Hazama Kyoko, Shiihara Takashi, Tsukagoshi Hiroyuki, Hasegawa Shunji, Dowa Yuri, Watanabe Mio
Department of Neurology, Gunma Children's Medical Center, 779 Shimohakoda, Hokkitsu-machi, Shibukawa, Gunma 377-8577, Japan.
Department of Neurology, Gunma Children's Medical Center, 779 Shimohakoda, Hokkitsu-machi, Shibukawa, Gunma 377-8577, Japan.
Brain Dev. 2017 Oct;39(9):808-810. doi: 10.1016/j.braindev.2017.04.012. Epub 2017 May 10.
Mumps is a common childhood viral disease characterized by fever and swelling of the parotid gland. The prognosis is generally good, although some complications, such as encephalitis (0.1%), exist. Acute encephalopathy with biphasic seizures and late reduced diffusion is the most common type of acute encephalopathy. However, this type of encephalopathy has not been reported in association with mumps infection.

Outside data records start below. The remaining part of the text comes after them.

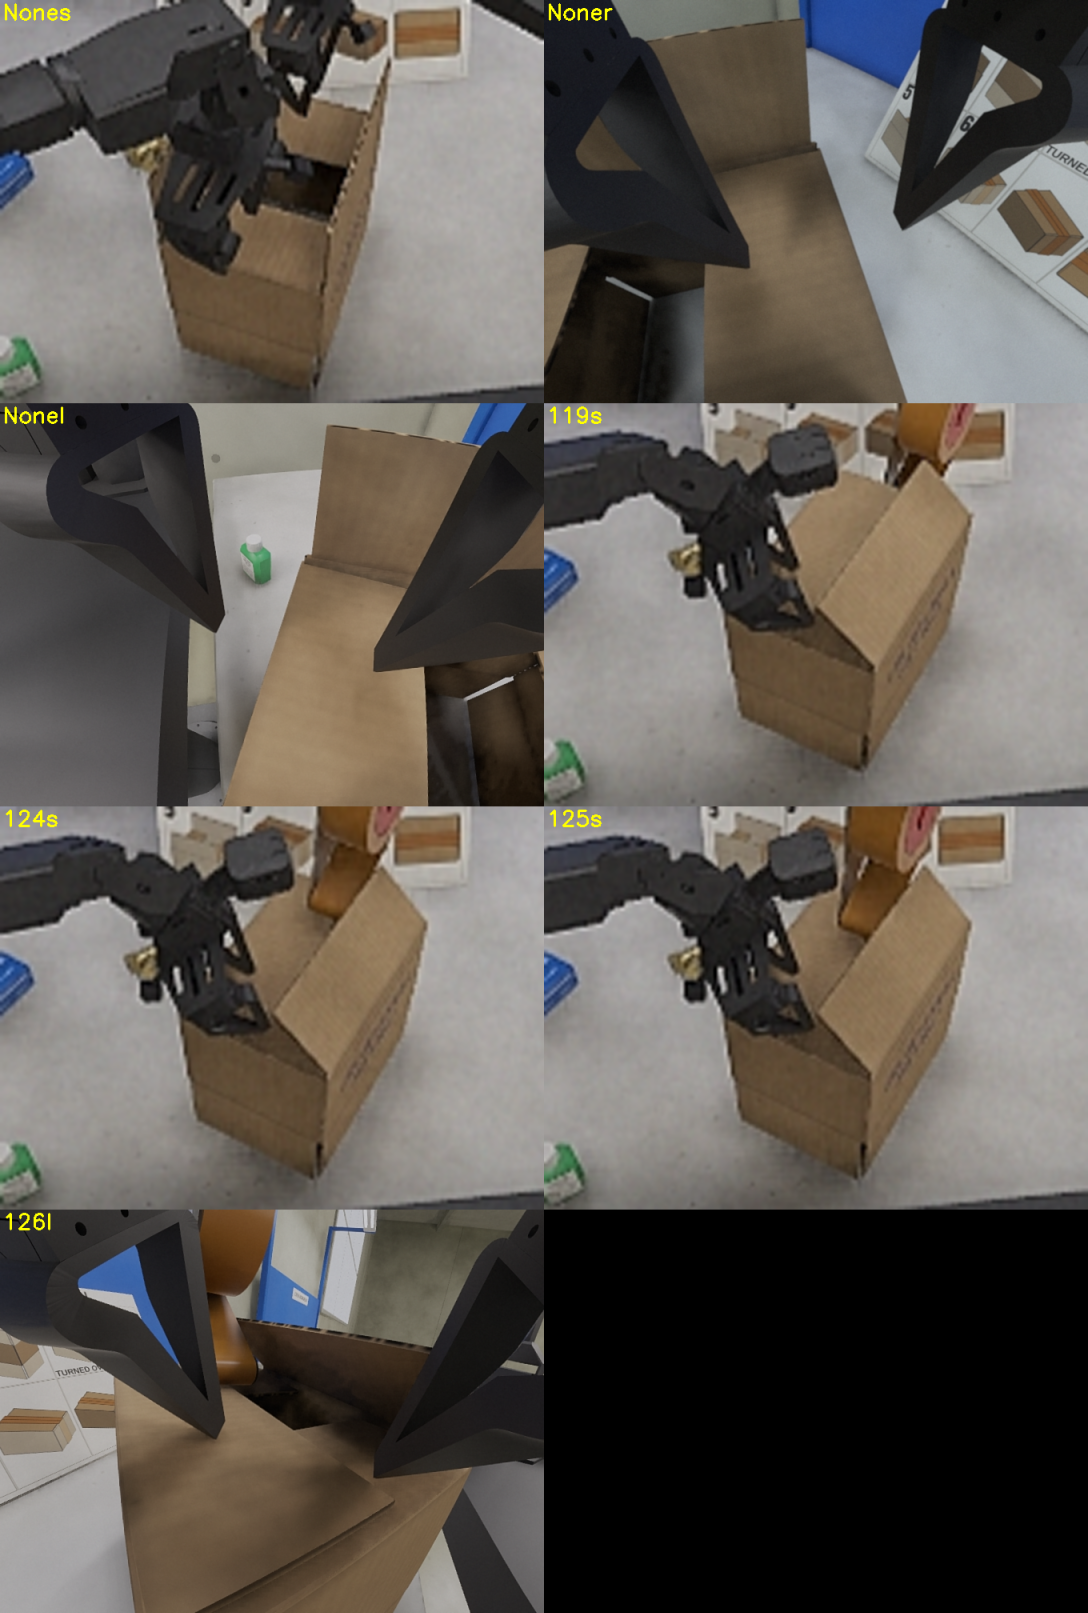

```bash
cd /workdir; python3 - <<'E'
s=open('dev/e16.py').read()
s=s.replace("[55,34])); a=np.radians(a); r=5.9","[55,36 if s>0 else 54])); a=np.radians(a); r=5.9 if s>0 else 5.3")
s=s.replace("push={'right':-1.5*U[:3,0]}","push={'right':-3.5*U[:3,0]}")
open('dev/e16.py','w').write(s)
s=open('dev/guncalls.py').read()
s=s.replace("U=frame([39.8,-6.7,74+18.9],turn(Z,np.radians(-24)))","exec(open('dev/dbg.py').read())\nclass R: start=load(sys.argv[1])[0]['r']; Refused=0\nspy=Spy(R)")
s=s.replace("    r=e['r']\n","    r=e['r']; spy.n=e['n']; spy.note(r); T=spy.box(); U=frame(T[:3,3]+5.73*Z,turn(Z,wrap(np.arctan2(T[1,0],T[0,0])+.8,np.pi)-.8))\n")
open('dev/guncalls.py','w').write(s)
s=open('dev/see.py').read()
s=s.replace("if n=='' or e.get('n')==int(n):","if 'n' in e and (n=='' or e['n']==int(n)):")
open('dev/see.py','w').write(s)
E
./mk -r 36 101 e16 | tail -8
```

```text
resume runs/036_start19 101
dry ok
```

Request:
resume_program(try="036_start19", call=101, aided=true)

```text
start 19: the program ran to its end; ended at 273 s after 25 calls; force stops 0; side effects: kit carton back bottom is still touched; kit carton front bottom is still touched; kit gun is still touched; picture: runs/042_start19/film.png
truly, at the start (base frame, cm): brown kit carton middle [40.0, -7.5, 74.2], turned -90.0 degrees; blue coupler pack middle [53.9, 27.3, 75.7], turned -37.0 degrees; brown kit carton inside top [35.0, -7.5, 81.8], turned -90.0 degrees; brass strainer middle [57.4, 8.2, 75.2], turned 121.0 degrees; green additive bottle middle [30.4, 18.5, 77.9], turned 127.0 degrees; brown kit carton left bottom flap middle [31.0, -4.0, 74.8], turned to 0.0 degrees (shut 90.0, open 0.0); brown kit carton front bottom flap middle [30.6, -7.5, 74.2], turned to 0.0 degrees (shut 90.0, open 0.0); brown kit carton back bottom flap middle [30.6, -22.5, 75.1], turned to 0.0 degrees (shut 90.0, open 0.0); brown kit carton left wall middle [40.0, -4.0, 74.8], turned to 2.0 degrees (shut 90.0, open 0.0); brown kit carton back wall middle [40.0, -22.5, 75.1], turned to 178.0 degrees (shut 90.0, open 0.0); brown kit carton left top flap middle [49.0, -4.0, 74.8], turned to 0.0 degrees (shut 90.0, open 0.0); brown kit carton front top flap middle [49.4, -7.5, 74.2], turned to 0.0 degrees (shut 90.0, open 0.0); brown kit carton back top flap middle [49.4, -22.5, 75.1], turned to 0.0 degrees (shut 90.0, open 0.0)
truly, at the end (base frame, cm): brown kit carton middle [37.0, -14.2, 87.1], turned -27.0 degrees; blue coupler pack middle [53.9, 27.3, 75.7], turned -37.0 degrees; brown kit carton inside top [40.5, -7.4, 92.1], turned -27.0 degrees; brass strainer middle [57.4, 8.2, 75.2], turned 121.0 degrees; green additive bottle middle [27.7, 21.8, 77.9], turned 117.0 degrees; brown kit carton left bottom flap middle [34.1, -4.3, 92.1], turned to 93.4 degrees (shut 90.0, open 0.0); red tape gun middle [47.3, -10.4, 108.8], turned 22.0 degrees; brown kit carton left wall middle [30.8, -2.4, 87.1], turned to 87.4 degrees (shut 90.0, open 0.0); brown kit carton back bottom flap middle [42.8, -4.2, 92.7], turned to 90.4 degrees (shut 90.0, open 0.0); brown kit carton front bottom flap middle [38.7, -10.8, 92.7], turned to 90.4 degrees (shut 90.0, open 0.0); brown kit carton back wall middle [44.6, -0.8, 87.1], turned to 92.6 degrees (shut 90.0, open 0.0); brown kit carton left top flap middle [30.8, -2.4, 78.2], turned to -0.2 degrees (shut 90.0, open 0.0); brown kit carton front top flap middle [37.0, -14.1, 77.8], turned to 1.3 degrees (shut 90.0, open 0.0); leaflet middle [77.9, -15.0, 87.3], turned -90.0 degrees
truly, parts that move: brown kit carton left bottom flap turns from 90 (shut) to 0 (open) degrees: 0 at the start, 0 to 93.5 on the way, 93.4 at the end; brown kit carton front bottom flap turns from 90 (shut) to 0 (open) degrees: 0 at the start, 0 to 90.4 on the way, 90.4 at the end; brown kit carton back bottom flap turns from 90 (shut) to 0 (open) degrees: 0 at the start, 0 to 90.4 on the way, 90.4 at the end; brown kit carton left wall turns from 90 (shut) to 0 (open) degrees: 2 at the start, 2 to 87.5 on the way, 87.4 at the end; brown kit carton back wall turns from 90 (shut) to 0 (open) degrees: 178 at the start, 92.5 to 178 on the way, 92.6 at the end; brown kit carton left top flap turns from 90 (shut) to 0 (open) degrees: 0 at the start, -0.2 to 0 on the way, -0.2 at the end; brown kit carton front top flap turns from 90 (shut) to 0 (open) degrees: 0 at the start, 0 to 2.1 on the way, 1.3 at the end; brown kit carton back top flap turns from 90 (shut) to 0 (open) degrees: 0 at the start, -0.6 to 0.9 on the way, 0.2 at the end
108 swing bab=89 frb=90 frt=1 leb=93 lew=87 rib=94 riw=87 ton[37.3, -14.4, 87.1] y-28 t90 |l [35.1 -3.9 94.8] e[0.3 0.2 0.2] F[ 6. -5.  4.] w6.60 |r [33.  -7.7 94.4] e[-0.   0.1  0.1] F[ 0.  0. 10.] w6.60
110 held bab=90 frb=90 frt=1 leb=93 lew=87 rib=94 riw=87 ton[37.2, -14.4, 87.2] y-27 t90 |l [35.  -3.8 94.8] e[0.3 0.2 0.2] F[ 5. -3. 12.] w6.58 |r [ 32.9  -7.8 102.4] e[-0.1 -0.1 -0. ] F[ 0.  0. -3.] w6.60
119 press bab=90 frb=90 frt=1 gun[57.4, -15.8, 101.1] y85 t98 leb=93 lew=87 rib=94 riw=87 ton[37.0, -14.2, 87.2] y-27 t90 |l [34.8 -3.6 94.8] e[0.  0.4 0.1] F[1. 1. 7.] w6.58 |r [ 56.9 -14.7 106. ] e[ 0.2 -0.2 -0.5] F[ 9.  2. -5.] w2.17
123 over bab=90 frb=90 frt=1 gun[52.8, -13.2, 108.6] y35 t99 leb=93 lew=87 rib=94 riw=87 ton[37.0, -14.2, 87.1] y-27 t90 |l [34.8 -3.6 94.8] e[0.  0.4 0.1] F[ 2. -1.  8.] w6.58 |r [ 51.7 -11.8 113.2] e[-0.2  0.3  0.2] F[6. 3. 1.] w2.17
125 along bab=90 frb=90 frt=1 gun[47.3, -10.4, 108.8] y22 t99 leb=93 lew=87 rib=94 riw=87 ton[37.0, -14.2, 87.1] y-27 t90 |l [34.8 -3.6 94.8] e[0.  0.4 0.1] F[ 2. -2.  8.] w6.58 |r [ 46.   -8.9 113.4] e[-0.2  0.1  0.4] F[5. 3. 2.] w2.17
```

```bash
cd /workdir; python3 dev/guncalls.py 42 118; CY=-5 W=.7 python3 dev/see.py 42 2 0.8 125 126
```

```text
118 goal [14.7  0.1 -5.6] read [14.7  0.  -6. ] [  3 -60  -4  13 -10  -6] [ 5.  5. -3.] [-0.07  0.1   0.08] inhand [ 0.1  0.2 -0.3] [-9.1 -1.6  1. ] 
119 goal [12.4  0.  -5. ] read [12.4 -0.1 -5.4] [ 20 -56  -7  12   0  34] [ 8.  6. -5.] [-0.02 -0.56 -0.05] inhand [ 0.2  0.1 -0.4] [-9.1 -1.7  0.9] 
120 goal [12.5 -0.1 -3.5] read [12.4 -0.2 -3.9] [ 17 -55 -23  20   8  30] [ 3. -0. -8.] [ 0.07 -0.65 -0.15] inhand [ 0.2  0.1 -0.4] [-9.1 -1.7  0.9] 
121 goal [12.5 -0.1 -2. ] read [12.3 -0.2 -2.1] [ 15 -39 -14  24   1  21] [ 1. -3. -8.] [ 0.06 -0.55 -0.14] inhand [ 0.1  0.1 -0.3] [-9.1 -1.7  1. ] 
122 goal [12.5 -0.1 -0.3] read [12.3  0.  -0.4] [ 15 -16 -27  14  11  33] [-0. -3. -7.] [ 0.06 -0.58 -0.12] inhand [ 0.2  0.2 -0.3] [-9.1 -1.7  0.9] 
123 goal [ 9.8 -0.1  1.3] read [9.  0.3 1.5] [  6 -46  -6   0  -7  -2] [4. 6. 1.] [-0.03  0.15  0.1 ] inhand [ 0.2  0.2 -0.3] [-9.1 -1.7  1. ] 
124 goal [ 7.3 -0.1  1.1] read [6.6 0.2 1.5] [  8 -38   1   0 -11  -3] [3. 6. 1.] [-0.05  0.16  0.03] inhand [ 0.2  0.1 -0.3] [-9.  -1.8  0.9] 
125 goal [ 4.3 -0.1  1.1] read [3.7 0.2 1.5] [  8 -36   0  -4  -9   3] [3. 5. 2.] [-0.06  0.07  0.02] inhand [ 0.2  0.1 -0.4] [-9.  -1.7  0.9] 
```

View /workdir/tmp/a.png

A previously healthy 3-year-old Japanese boy had a brief convulsion after fever for 3days, and then had conscious disturbance and parotitis. After several days, he had a second brief convulsion and was admitted. Increased serum amylase levels and presence of anti-mumps immunoglobulin M antibody confirmed mumps parotitis. The patient had another brief seizure later the day of admission. He did not have status or cluster seizures, although the biphasic nature of his seizures, conscious disturbance between the seizures, no pleocytosis in cerebrospinal fluid, and brain magnetic resonance images were consistent with acute encephalopathy with biphasic seizures and late reduced diffusion.
In Japan, the mumps vaccine is not administered as a part of routine immunizations. It thus has low coverage (30-40%), and as a result, mumps infections are still common. However, this is the first case of mumps-related acute encephalopathy with biphasic seizures and late reduced diffusion. This case may be representative of only a minority of patients with mumps-associated central nervous system involvement. Nevertheless, this diagnostic possibility may be considered. In order to prevent mumps-related complications, routine mumps vaccination might be warranted.
腮腺炎是一种常见的儿童病毒性疾病,其特征为发热和腮腺肿大。尽管存在一些并发症,如脑炎(0.1%),但总体预后良好。伴有双相性惊厥和后期弥散受限的急性脑病是最常见的急性脑病类型。然而,这种类型的脑病尚未见与腮腺炎感染相关的报道。
一名此前健康的3岁日本男孩在发热3天后出现短暂惊厥,随后出现意识障碍和腮腺炎。几天后,他再次出现短暂惊厥并入院。血清淀粉酶水平升高及抗腮腺炎免疫球蛋白M抗体阳性确诊为腮腺炎。患者在入院当天晚些时候又出现一次短暂惊厥。他没有癫痫持续状态或成串发作,尽管其惊厥的双相性、惊厥间期的意识障碍、脑脊液中无细胞增多以及脑磁共振成像结果与伴有双相性惊厥和后期弥散受限的急性脑病相符。
在日本,腮腺炎疫苗并非常规免疫接种的一部分。因此其接种覆盖率较低(30 - 40%),结果腮腺炎感染仍然很常见。然而,这是首例与腮腺炎相关的伴有双相性惊厥和后期弥散受限的急性脑病病例。该病例可能仅代表少数患有腮腺炎相关中枢神经系统受累的患者。尽管如此,仍可考虑这种诊断可能性。为预防与腮腺炎相关的并发症,可能有必要进行常规腮腺炎疫苗接种。